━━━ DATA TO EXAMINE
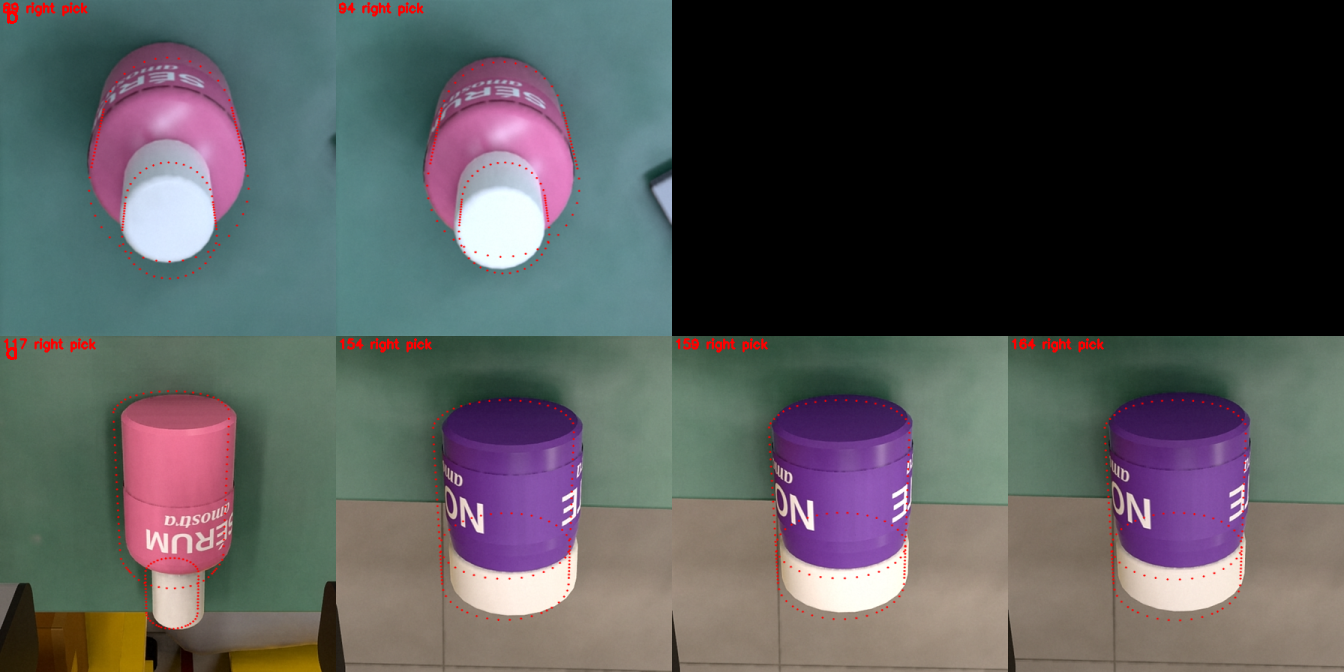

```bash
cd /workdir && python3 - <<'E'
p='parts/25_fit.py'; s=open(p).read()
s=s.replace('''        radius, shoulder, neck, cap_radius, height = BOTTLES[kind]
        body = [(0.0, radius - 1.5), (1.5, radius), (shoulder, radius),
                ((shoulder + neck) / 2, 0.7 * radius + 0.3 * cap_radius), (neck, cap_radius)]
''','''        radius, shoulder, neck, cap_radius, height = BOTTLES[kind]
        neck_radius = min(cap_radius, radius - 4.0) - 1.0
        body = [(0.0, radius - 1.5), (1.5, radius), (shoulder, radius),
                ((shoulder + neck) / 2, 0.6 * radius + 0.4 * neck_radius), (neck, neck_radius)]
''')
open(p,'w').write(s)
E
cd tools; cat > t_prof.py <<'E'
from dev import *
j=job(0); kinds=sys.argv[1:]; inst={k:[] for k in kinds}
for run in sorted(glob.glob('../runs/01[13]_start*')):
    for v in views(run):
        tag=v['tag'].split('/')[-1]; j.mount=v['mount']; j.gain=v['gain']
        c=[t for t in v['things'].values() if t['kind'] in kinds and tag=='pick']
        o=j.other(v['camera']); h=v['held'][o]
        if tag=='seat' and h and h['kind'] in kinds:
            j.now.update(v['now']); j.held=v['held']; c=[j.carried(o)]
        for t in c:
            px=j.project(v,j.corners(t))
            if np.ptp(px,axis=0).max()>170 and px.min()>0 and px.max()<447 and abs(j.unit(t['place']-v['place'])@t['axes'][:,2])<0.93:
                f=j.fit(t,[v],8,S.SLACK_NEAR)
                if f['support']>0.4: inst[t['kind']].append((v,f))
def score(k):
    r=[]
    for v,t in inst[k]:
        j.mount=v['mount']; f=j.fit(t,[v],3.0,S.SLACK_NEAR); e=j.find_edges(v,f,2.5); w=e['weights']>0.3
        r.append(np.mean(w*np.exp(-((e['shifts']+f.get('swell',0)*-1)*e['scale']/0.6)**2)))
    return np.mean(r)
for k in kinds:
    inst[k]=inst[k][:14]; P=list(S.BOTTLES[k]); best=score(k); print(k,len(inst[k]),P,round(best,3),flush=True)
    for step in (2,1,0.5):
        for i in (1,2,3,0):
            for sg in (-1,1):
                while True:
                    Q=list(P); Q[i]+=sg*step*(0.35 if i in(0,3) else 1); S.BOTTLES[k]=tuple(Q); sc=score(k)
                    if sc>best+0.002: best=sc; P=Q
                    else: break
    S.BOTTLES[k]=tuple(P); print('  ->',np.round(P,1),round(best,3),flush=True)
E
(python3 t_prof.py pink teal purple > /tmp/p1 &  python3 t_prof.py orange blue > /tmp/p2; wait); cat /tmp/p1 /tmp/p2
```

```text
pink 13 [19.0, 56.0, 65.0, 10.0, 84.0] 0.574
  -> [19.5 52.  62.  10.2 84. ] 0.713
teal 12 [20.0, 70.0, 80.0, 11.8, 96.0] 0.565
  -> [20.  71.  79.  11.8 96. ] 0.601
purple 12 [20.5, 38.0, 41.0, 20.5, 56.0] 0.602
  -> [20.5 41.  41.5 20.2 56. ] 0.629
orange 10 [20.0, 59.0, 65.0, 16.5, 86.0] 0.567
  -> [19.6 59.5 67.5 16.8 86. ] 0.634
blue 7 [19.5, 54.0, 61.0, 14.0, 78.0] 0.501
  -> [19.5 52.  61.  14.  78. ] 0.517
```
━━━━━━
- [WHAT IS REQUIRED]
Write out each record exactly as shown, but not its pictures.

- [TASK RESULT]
```bash
cd /workdir && python3 - <<'E'
p='parts/25_fit.py'; s=open(p).read()
s=s.replace('''        radius, shoulder, neck, cap_radius, height = BOTTLES[kind]
        body = [(0.0, radius - 1.5), (1.5, radius), (shoulder, radius),
                ((shoulder + neck) / 2, 0.7 * radius + 0.3 * cap_radius), (neck, cap_radius)]
''','''        radius, shoulder, neck, cap_radius, height = BOTTLES[kind]
        neck_radius = min(cap_radius, radius - 4.0) - 1.0
        body = [(0.0, radius - 1.5), (1.5, radius), (shoulder, radius),
                ((shoulder + neck) / 2, 0.6 * radius + 0.4 * neck_radius), (neck, neck_radius)]
''')
open(p,'w').write(s)
E
cd tools; cat > t_prof.py <<'E'
from dev import *
j=job(0); kinds=sys.argv[1:]; inst={k:[] for k in kinds}
for run in sorted(glob.glob('../runs/01[13]_start*')):
    for v in views(run):
        tag=v['tag'].split('/')[-1]; j.mount=v['mount']; j.gain=v['gain']
        c=[t for t in v['things'].values() if t['kind'] in kinds and tag=='pick']
        o=j.other(v['camera']); h=v['held'][o]
        if tag=='seat' and h and h['kind'] in kinds:
            j.now.update(v['now']); j.held=v['held']; c=[j.carried(o)]
        for t in c:
            px=j.project(v,j.corners(t))
            if np.ptp(px,axis=0).max()>170 and px.min()>0 and px.max()<447 and abs(j.unit(t['place']-v['place'])@t['axes'][:,2])<0.93:
                f=j.fit(t,[v],8,S.SLACK_NEAR)
                if f['support']>0.4: inst[t['kind']].append((v,f))
def score(k):
    r=[]
    for v,t in inst[k]:
        j.mount=v['mount']; f=j.fit(t,[v],3.0,S.SLACK_NEAR); e=j.find_edges(v,f,2.5); w=e['weights']>0.3
        r.append(np.mean(w*np.exp(-((e['shifts']+f.get('swell',0)*-1)*e['scale']/0.6)**2)))
    return np.mean(r)
for k in kinds:
    inst[k]=inst[k][:14]; P=list(S.BOTTLES[k]); best=score(k); print(k,len(inst[k]),P,round(best,3),flush=True)
    for step in (2,1,0.5):
        for i in (1,2,3,0):
            for sg in (-1,1):
                while True:
                    Q=list(P); Q[i]+=sg*step*(0.35 if i in(0,3) else 1); S.BOTTLES[k]=tuple(Q); sc=score(k)
                    if sc>best+0.002: best=sc; P=Q
                    else: break
    S.BOTTLES[k]=tuple(P); print('  ->',np.round(P,1),round(best,3),flush=True)
E
(python3 t_prof.py pink teal purple > /tmp/p1 &  python3 t_prof.py orange blue > /tmp/p2; wait); cat /tmp/p1 /tmp/p2
```

```text
pink 13 [19.0, 56.0, 65.0, 10.0, 84.0] 0.574
  -> [19.5 52.  62.  10.2 84. ] 0.713
teal 12 [20.0, 70.0, 80.0, 11.8, 96.0] 0.565
  -> [20.  71.  79.  11.8 96. ] 0.601
purple 12 [20.5, 38.0, 41.0, 20.5, 56.0] 0.602
  -> [20.5 41.  41.5 20.2 56. ] 0.629
orange 10 [20.0, 59.0, 65.0, 16.5, 86.0] 0.567
  -> [19.6 59.5 67.5 16.8 86. ] 0.634
blue 7 [19.5, 54.0, 61.0, 14.0, 78.0] 0.501
  -> [19.5 52.  61.  14.  78. ] 0.517
```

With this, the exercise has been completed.